In Lampers, the plaintiff sought information to “investigate whether the board of directors of Morgan Stanley & Co. wrongfully refused an earlier demand by the shareholder that Morgan Stanley must initiate litigation against certain officers and directors for alleged wrongs arising out of the involvement by the company with auction rate securities.”

The court granted the motion to dismiss to the extent that some information was not reasonably required to investigate whether the litigation demand was wrongfully refused, but denied the motion to dismiss to the extent that the request lacked a “proper purpose.”

Notably, Lampers had previously filed a stockholder derivative action against Morgan Stanley without first using Section 220 to obtain books and records, but nonetheless asserted in the derivative action that presuit demand was futile.

Lampers had originally filed a separate derivative action in federal court in New York but that complaint was provisionally dismissed for failure to comply with Rule 23.1. The federal court, however, retained jurisdiction and set a schedule to allow for: (i) the plaintiff[s] to make a demand on the board; (ii) the board to respond; and (iii) the plaintiffs to seek any further relief necessitated by the board’s response. The federal court thereafter stayed the derivative case pending a decision by the Delaware Court of Chancery in the Section 220 proceeding.

Eight months after the litigation demand, the board hired the law firm of Simpson Thacher & Bartlett to investigate the litigation demand and eight months later the board received a report. Based upon that report, the board refused to take any action. In addition, in its reply to Lampers’ litigation demand, the board merely described the process followed by Simpson Thacher in rendering a report and recommendation. However, the board’s explanatory letter did not provide any “substantive insight” into the reasoning behind the decision to refuse to take action in response to the demand.
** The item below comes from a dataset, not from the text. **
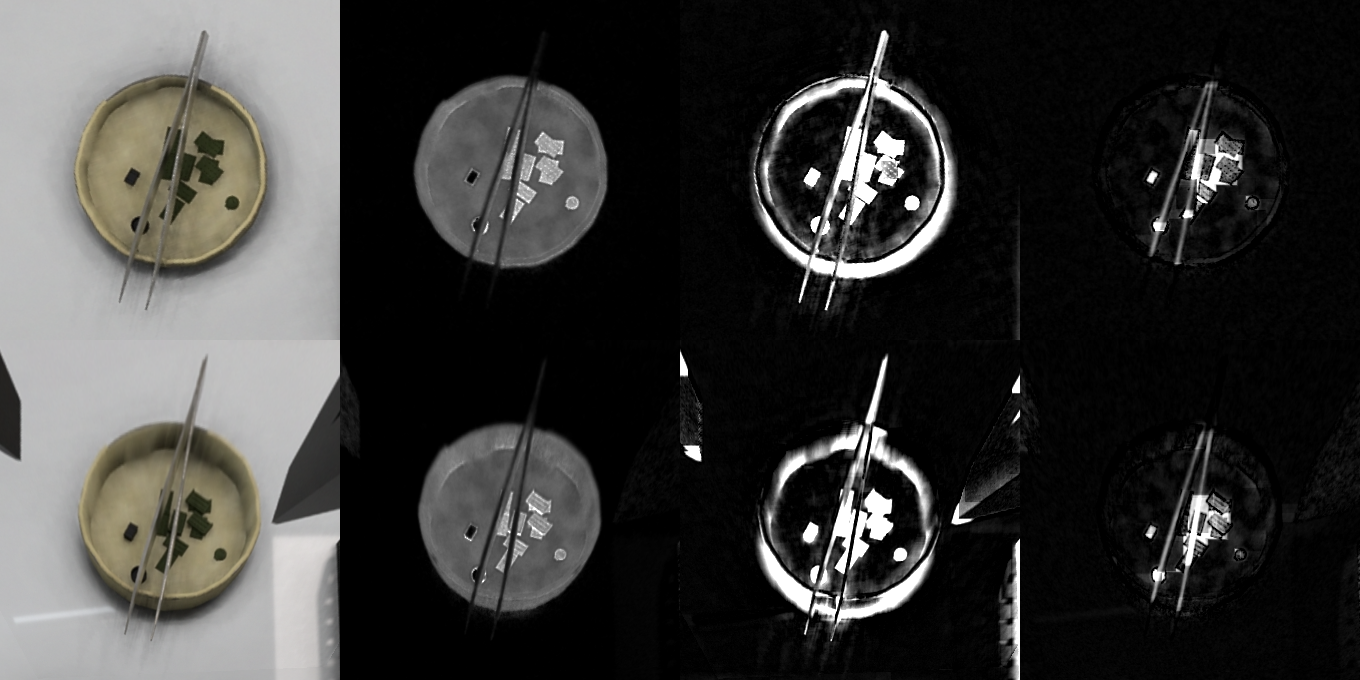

Thereafter, Lampers submitted a demand seeking certain books and records pursuant to Section 220.

In addition to information relating to the investigation and report by Simpson Thacher, Lampers also sought a report prepared by Skadden Arps Slate Meagher & Flom in connection with the separate investigation it did in 2007 and 2008 into Morgan Stanley’s involvement with auction rate securities.

The court recited the well-established truism that “books and records actions” pursuant to Section 220 are summary proceedings that “are to be promptly tried.” The court in this instance entertained the motion to dismiss because it appeared that the underlying facts were largely undisputed, although dispositive motion practice may otherwise be inefficient in a summary proceeding, which often can be tried within approximately two months of filing.

Proper Purpose

The court observed that under Section 220(b), a shareholder must have a “proper purpose” for requesting the information the shareholder is seeking and that has has been defined as “a purpose reasonably related to such person’s interest as a stockholder.” Referring to prior decisions of both the Delaware Supreme Court and the Delaware Court of Chancery, the court explained that the stockholder plaintiff did not, by making a pre-suit demand, waive the right to claim that demand has been wrongfully refused. In that explanation, the court cited the 1996 Delaware Supreme Court decision in Grimes v. Donald (Grimes I). In addition, in its 1998 decision Grimes v. DSC Communicatons Corp. (Grimes II), the Court of Chancery decided that a request for books and records to determine whether a special committee complied with Delaware law in their analysis and rejection of a pre-suit demand — was a proper purpose,

The court also relied on Delaware Supreme Court precedent — Grimes I — for the position that a pre-suit demand does not concede the independence or the disinterestedness of the board for purposes of demand refusal analysis (as opposed to demand futility).

The court also provided a long list of exemplary “proper purposes” under Section 220 (quoting from a leading treatise on Delaware corporate law), which included:

(1) Seeking to investigate allegedly improper transactions or mismanagement.

(2) To clarify an unexplained discrepancy in the corporation’s financial statements.

(3) To investigate the possibility of an improper transfer of assets out of the corporation.

(4) To ascertain the value of stocks.

(5) To aid litigation and to contact other stockholders regarding litigation and to invite their association with the case.

(6) To inform fellow shareholders of one’s view concerning the wisdom or fairness, from the point of view of the shareholders, or a proposed recapitalization and to encourage shareholders to seek appraisal.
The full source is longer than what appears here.